My mother says she can't write a weblog because she's "not funny like me." She doesn't have any anecdotes or stories to tell; she can't write well. She has read my weblog for years and this has given her an impression of what a weblog has to be.

However, she has no problem sending me an email with the exact same content that could easily appear on a weblog.

She uses email to share photos with me, but email, as is becoming more evident every day, is broken. Half of the messages my best friend sends me — about her husband, her new house, her pregnancy — are tagged as junk, and I never see them. And when she wants to send a photo that she's sent me along to her mom, as well, she has to find the message in her email client and resend it — it would be much easier to be able to point her mom to her weblog.

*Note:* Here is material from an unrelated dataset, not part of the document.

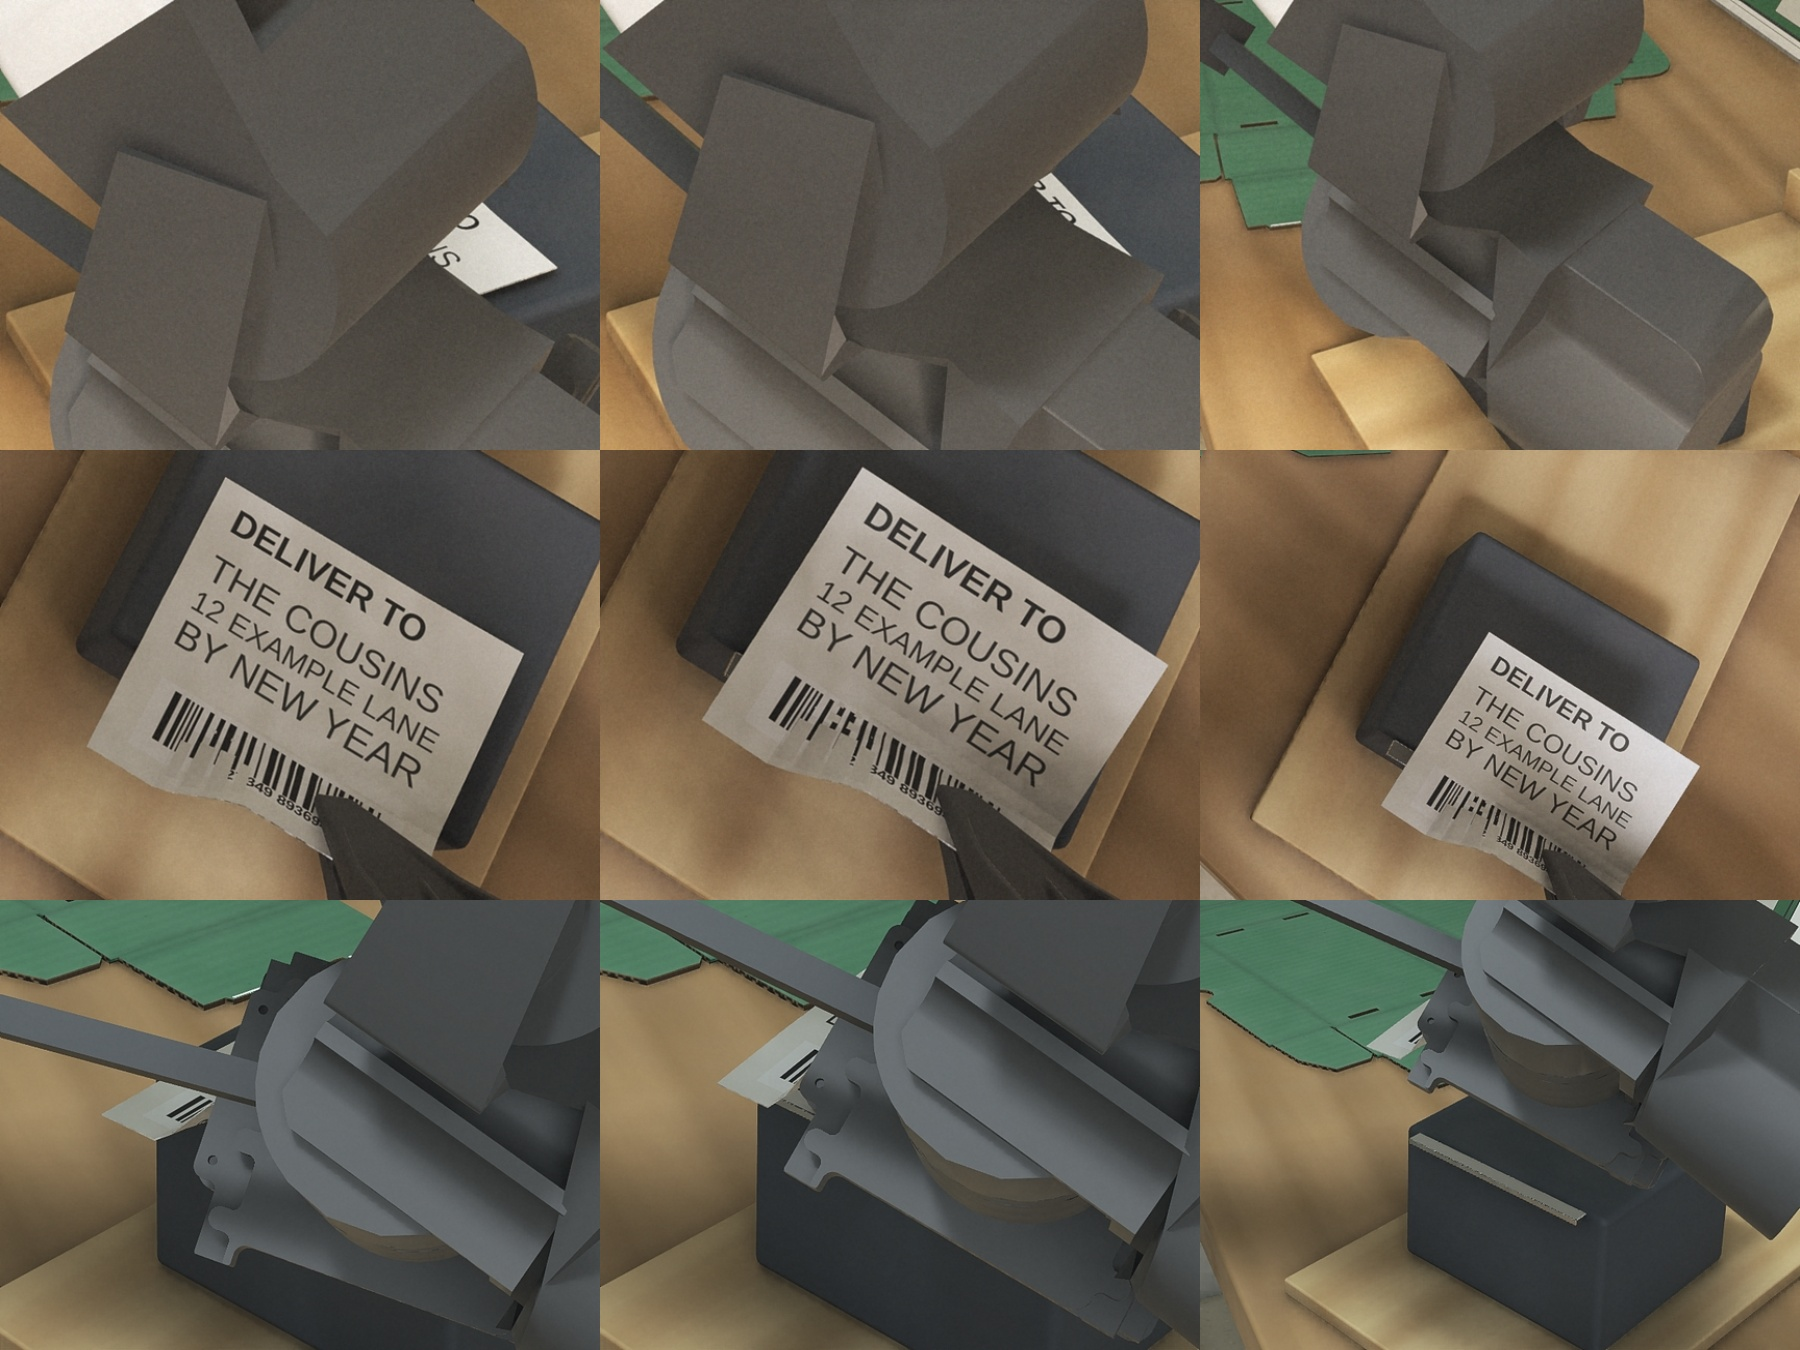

And the best part is, the experience of reading a weblog doesn't have to be much different than reading email, if you or your family and friends don’t want it to be, with news aggregators like NewsGator and others. A company using Movable Type has set up weblogs for communicating in small work groups, and they have feeds for each of the weblogs that concerned parties can subscribe to. But they don't call them weblogs, and they don't call the feeds "feeds" — they set up Newsgator in the email clients of each of the office bigwigs, and they've told them that every day, they'll get a "special email" with updates on the project — automatically pulled from the weblog through a feed. No one realizes that they're reading a weblog, but they are — it's another method of communication. Like email, but better: more media-rich; more persistent; more flexible in privacy controls; more scalable in terms of personal bandwidth.

The most common insult towards personal weblogs are that they're all about what you ate for lunch, what you did over the weekend, etc. And to the vast majority of people, what I ate for lunch doesn't matter; but to a small select group of family and friends, they'll probably be interested in knowing that I had a really good dinner, or a really good lunch, or hearing about a trip I took. The personal weblog is content-driven, not audience-driven; it's not about trying to write content that pleases a mass audience — it's about finding an audience that wants to read what you write.

Of course, to make this possible, tools need to evolve. Many weblogging tools now provide mechanisms for password-protecting a weblog; but not that many allow you to assign a more granular level of control. But it's perfectly reasonable to think that you might have a weblog where you post both about the sandwich that you ate for lunch—a post intended for, and readable by, only a handful of people—and your thoughts on a new piece of technology from Apple, intended for a mass audience. These two pieces of content can and should co-exist, but one should be visible to a small audience, and the other to a large audience.

And just like that, the true "weblogging revolution" will occur when no one thinks of what they're doing as "weblogging." I'm writing anecdotes about my childhood; my mom is posting evidence of her daily search for cute dog photos; Ben is posting twice a year about TV shows; companies are tracking internal workgroup progress; we're all posting photos from our mobile phones; and so on.